Эмили утверждала: не следует ожидать воскресения мамы и папы. Проходят великие годы… века… тысячелетия… рушатся империи… но восстанут лишь слова, лишь они преодолеют любую слабость. Эмма знала это. Вот почему она так ждала своей строки. Не алебастровых покоев, не гробика какого-нибудь мальчишки — гроб Артура был маленьким замороженным пирожком — но гроба Артура.
Вот что такое душа: цветок в глубине леса, корни большого дерева, земля, куда падают все семена, листья и веточки, где они лежат, пережидая одно время года в ожидании другого, все глазом-увиденные и ухом-услышанные слова, копившиеся год за годом, от первого «нет» до финального «никогда».
Мать умерла от хронической болезни, отец — скоропостижно. Эмма же превратится в определенный набор слов, можно сказать, выйдет наконец замуж, и ее плоская грудь с бугорками сосков окажется рядом с Бишоп, там, где располагалась Марианна Мур. Лицо матери было замкнуто, как орех, но то же самое можно сказать и о лице самой Эммы, которая научилась — так же, как, несомненно, научилась этому и ее мать, — скрывать свои чувства так долго, что она сама забывала, есть ли они у нее.

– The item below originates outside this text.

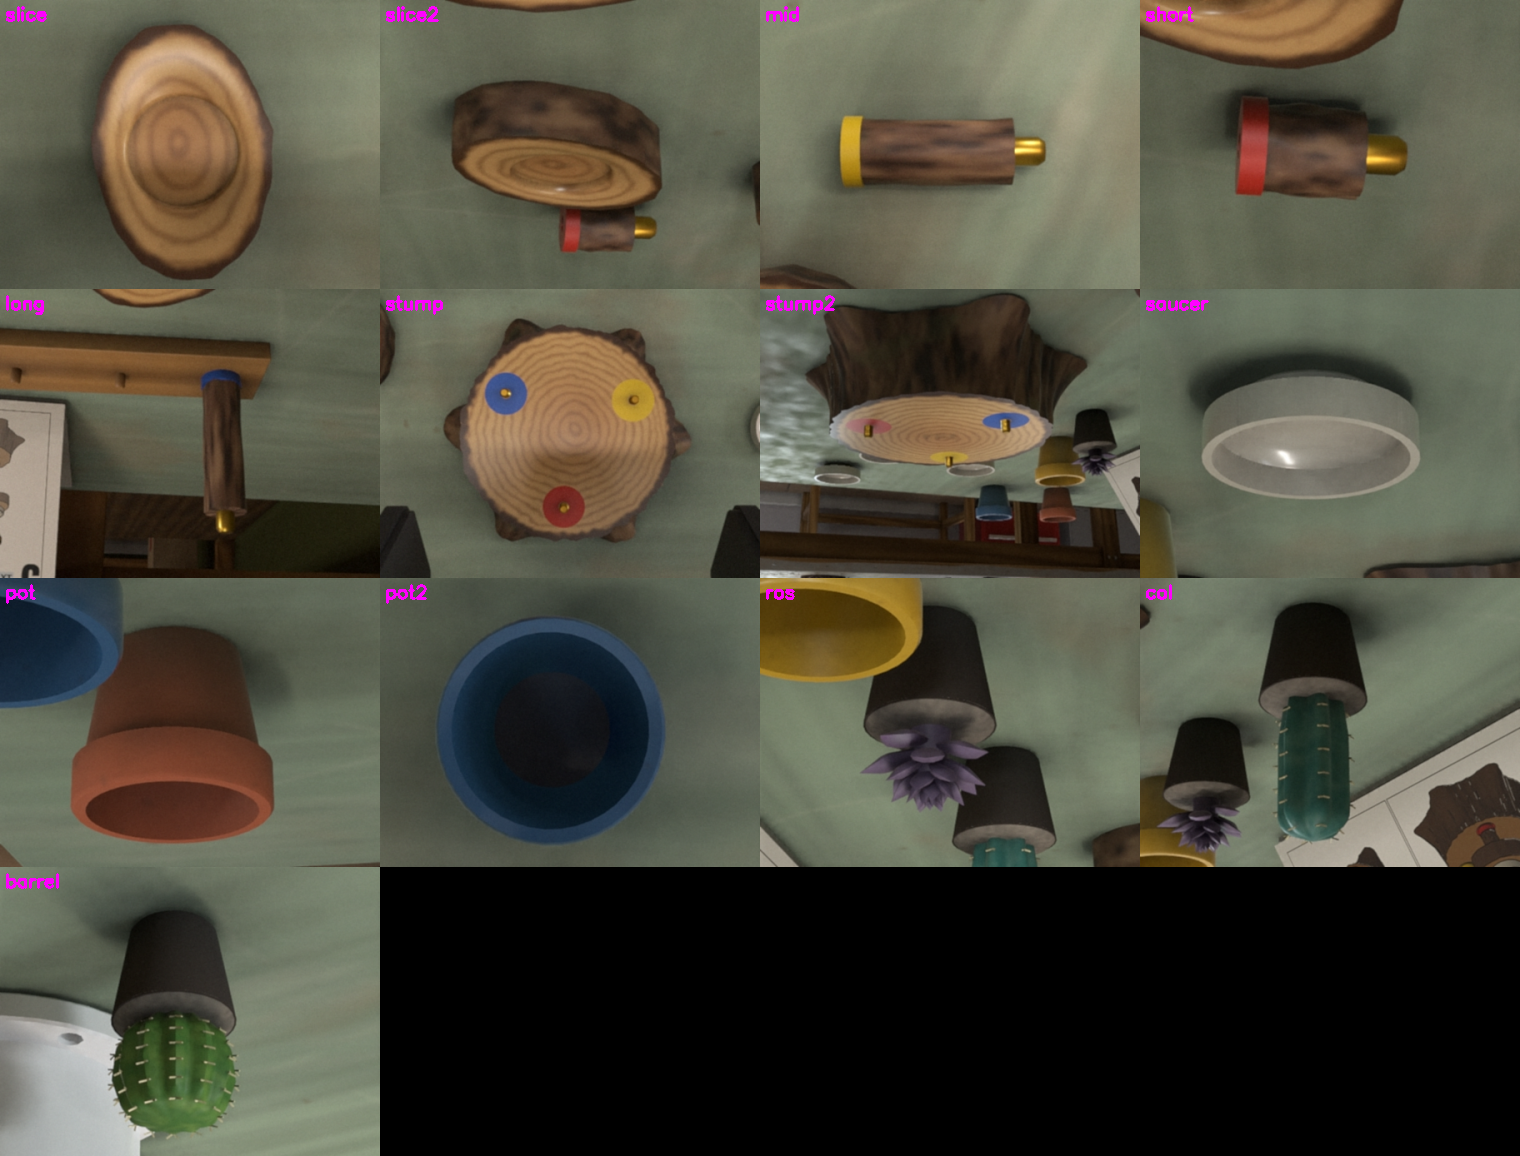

Визг. Сарай словно пошатывался от этого звука. Он был сделан жутко халтурно, из отходов древесины и жести. Возможно, это жесть отзывалась дребезгом, и постройка гудела. Окна там не требовались. Между досками были вставлены детали прежней постройки. Курица могла кудахтать, пока ее не зарежут. Тушки валились на землю. На обрубке ее дерева, древа познания, проливалась кровь. Эмма вопила, потому что мир допускал такие сцены, хотя отлично знала, что и худшая, худшая, худшая жестокость была для него привычной.
роса, снег и струпья:
Разговоров, например, Эмма никогда не вела. И ей не верилось, что теперь она могла бы поддержать разговор, даже если представится случай. Но одно время ей явно не хватало болтовни, звука голосов, смеха, подшучивания, пересудов. В ее семье иногда обменивались гримасами, случались взрывы жалоб, но по большей части слова представляли собой приказы, предупреждения, пожелания — сжатые до стенографической формы. Эмма думала, что отец часто говорил сам с собой: он как бы ворчал, и голова у него при этом покачивалась или склонялась, и губы подрагивали. У мамы был впечатляющий репертуар вздохов, несколько жестов отказа, нахмуривание бровей и втягивание щек. Обмена словами или фразами не бывало, не считая попреков да изредка похвал; еще применялись кивки, но какие-либо проявления чувств не допускались, а может, просто не было никаких чувств и нечего было проявлять.